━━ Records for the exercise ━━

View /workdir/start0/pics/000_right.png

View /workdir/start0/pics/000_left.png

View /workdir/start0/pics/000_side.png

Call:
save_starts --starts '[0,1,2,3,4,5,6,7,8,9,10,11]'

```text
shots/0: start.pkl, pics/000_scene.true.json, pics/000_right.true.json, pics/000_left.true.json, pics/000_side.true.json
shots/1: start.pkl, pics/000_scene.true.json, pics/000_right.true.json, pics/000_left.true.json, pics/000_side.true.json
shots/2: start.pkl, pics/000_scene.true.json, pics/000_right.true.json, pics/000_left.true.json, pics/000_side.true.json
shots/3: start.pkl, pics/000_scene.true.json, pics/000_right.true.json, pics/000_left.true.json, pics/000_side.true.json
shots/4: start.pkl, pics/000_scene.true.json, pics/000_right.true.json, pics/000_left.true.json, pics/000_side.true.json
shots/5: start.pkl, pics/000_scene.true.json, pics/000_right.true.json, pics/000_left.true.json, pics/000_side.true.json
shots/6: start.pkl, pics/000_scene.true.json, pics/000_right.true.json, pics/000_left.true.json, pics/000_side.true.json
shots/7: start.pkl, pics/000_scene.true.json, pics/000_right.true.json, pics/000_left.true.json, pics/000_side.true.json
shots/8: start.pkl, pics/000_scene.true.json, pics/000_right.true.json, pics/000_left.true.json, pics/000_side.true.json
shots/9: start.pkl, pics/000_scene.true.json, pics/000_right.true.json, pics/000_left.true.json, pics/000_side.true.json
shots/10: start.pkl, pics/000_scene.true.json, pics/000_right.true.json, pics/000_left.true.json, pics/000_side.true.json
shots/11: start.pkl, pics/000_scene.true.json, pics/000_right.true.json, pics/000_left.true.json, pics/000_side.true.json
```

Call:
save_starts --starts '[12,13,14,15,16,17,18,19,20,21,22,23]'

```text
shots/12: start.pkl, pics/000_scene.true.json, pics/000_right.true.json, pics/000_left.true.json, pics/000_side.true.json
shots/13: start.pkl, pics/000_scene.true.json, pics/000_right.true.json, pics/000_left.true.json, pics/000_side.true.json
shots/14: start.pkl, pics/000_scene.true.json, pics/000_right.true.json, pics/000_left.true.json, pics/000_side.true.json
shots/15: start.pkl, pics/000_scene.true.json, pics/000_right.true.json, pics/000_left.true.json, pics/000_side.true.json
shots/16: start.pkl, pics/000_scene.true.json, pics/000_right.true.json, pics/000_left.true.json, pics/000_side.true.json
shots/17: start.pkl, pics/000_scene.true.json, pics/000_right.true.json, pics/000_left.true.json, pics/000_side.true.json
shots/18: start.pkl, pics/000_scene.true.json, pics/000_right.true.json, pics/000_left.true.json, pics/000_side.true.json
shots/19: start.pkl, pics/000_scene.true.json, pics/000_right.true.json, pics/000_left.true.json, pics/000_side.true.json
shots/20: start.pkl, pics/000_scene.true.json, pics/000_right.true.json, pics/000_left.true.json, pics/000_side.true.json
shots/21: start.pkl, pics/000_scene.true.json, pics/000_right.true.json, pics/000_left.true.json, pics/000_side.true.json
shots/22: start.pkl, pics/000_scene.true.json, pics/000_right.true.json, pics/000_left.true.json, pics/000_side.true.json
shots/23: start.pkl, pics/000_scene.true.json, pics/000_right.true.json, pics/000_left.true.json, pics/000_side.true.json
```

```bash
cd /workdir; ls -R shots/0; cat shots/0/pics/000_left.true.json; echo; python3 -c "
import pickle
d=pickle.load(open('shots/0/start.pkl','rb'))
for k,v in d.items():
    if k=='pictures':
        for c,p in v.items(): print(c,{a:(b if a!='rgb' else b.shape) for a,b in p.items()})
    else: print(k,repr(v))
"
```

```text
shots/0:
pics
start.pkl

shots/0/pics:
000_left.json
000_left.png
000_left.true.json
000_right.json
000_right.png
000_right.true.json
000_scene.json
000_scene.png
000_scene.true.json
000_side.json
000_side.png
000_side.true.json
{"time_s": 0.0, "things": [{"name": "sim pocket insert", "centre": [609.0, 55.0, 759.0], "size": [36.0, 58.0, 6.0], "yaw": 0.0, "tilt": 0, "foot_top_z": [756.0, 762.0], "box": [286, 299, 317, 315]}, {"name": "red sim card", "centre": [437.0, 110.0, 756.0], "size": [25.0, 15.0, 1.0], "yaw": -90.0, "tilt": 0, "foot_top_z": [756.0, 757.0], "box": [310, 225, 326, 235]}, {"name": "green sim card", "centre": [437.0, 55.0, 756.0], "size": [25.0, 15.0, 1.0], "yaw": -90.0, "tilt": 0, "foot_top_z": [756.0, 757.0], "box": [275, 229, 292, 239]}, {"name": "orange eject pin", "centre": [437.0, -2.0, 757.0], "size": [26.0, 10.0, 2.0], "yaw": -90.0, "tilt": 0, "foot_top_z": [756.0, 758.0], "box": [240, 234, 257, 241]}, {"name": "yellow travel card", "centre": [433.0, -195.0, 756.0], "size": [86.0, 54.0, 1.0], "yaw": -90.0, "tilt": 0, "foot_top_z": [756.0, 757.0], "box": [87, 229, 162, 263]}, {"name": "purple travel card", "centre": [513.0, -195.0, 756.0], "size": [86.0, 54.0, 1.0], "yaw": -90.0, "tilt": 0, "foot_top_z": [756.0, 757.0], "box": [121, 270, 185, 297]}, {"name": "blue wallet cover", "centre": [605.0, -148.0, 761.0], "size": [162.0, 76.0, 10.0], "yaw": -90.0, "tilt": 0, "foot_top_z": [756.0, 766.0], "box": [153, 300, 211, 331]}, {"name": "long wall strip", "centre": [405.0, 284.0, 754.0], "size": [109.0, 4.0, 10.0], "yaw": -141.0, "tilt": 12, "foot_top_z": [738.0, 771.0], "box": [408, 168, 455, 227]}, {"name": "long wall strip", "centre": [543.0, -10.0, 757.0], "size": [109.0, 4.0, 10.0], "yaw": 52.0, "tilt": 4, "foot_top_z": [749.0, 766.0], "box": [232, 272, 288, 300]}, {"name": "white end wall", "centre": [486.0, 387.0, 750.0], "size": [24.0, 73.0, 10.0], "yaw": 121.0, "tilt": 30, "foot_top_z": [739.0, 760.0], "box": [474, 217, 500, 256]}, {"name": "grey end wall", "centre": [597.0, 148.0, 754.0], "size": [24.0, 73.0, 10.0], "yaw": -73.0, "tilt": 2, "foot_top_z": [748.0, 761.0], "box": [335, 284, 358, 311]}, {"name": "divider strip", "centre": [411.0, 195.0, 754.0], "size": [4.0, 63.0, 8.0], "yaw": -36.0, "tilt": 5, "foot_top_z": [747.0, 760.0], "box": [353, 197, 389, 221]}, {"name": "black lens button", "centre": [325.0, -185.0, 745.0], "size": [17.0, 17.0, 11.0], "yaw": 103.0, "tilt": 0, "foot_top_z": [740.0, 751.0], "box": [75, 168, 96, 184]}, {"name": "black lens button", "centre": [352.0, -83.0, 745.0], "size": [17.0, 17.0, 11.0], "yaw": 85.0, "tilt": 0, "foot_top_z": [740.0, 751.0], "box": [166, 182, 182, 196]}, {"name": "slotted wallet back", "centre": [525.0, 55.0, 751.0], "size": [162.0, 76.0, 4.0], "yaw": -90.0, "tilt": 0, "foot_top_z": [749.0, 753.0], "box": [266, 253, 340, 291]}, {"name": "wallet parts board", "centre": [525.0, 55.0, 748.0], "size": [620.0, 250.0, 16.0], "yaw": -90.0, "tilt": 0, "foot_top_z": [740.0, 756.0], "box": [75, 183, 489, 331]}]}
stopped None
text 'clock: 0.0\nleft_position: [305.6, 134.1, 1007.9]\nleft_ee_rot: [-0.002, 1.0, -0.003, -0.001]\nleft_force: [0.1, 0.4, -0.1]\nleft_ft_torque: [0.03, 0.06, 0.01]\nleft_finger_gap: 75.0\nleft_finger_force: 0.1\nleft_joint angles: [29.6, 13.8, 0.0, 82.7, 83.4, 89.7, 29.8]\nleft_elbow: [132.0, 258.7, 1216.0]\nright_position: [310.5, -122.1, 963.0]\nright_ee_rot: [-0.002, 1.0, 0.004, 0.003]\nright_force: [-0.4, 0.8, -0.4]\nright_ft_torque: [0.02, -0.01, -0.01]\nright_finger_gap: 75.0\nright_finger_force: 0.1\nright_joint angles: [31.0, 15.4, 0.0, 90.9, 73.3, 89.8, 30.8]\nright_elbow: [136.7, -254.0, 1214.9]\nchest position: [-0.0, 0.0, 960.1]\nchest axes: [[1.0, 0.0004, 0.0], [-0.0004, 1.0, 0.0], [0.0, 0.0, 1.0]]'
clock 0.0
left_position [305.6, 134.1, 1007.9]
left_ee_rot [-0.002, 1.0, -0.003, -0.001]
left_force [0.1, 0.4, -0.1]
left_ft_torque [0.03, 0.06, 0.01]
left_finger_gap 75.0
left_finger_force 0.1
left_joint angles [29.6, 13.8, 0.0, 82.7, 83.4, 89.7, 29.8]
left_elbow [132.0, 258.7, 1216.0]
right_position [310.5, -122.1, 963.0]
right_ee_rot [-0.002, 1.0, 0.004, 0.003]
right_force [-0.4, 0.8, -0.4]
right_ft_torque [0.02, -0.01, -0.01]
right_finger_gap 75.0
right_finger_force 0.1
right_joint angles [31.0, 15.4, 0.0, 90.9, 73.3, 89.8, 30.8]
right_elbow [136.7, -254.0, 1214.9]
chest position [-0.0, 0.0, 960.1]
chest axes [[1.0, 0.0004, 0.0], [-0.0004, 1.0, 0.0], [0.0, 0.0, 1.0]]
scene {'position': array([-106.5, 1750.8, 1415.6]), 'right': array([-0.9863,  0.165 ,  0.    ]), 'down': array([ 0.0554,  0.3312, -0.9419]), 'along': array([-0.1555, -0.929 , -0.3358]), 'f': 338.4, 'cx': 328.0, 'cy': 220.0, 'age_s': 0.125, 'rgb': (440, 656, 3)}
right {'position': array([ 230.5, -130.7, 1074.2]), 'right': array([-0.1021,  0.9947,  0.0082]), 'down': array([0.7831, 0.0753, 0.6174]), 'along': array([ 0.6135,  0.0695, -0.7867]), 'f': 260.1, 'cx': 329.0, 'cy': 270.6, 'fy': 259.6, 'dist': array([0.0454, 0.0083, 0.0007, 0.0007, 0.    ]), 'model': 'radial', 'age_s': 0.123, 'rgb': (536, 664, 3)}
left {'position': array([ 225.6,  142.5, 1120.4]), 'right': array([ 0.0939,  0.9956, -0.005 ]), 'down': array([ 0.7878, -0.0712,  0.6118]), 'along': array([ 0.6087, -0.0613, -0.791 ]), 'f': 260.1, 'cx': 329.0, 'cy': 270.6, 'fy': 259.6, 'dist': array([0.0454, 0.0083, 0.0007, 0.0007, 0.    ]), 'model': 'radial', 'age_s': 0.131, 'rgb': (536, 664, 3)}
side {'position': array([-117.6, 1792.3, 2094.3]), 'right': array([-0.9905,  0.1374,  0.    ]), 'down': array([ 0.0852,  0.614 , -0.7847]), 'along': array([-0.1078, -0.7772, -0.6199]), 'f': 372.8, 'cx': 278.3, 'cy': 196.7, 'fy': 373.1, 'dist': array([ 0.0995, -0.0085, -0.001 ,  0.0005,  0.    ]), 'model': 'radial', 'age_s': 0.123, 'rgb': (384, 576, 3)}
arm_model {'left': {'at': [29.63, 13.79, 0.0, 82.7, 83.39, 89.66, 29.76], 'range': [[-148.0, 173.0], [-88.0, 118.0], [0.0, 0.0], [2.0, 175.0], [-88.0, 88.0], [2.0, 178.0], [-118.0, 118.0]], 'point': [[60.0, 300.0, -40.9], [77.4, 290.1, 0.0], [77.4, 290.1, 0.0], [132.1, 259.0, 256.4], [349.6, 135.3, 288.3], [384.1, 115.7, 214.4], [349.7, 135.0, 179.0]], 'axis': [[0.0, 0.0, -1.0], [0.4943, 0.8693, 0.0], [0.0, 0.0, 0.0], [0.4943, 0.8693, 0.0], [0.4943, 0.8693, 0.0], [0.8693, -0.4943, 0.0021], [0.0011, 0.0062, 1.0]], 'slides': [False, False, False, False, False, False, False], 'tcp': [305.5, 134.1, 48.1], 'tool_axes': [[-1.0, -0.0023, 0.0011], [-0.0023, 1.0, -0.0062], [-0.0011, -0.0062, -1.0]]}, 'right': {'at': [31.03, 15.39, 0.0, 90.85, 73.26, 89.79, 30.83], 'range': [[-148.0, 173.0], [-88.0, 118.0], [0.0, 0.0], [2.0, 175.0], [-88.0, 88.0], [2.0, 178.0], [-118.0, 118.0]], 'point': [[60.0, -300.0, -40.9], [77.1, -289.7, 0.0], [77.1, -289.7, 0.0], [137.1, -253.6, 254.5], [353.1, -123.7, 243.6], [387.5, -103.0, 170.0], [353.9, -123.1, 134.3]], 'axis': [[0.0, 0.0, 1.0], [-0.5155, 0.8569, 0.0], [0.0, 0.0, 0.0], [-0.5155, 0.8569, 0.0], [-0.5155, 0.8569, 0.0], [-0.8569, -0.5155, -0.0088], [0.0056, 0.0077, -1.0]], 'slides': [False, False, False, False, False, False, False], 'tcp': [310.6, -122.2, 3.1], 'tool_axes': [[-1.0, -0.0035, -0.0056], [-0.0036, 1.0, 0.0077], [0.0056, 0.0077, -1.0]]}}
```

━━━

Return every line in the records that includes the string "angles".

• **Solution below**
text 'clock: 0.0\nleft_position: [305.6, 134.1, 1007.9]\nleft_ee_rot: [-0.002, 1.0, -0.003, -0.001]\nleft_force: [0.1, 0.4, -0.1]\nleft_ft_torque: [0.03, 0.06, 0.01]\nleft_finger_gap: 75.0\nleft_finger_force: 0.1\nleft_joint angles: [29.6, 13.8, 0.0, 82.7, 83.4, 89.7, 29.8]\nleft_elbow: [132.0, 258.7, 1216.0]\nright_position: [310.5, -122.1, 963.0]\nright_ee_rot: [-0.002, 1.0, 0.004, 0.003]\nright_force: [-0.4, 0.8, -0.4]\nright_ft_torque: [0.02, -0.01, -0.01]\nright_finger_gap: 75.0\nright_finger_force: 0.1\nright_joint angles: [31.0, 15.4, 0.0, 90.9, 73.3, 89.8, 30.8]\nright_elbow: [136.7, -254.0, 1214.9]\nchest position: [-0.0, 0.0, 960.1]\nchest axes: [[1.0, 0.0004, 0.0], [-0.0004, 1.0, 0.0], [0.0, 0.0, 1.0]]'
left_joint angles [29.6, 13.8, 0.0, 82.7, 83.4, 89.7, 29.8]
right_joint angles [31.0, 15.4, 0.0, 90.9, 73.3, 89.8, 30.8]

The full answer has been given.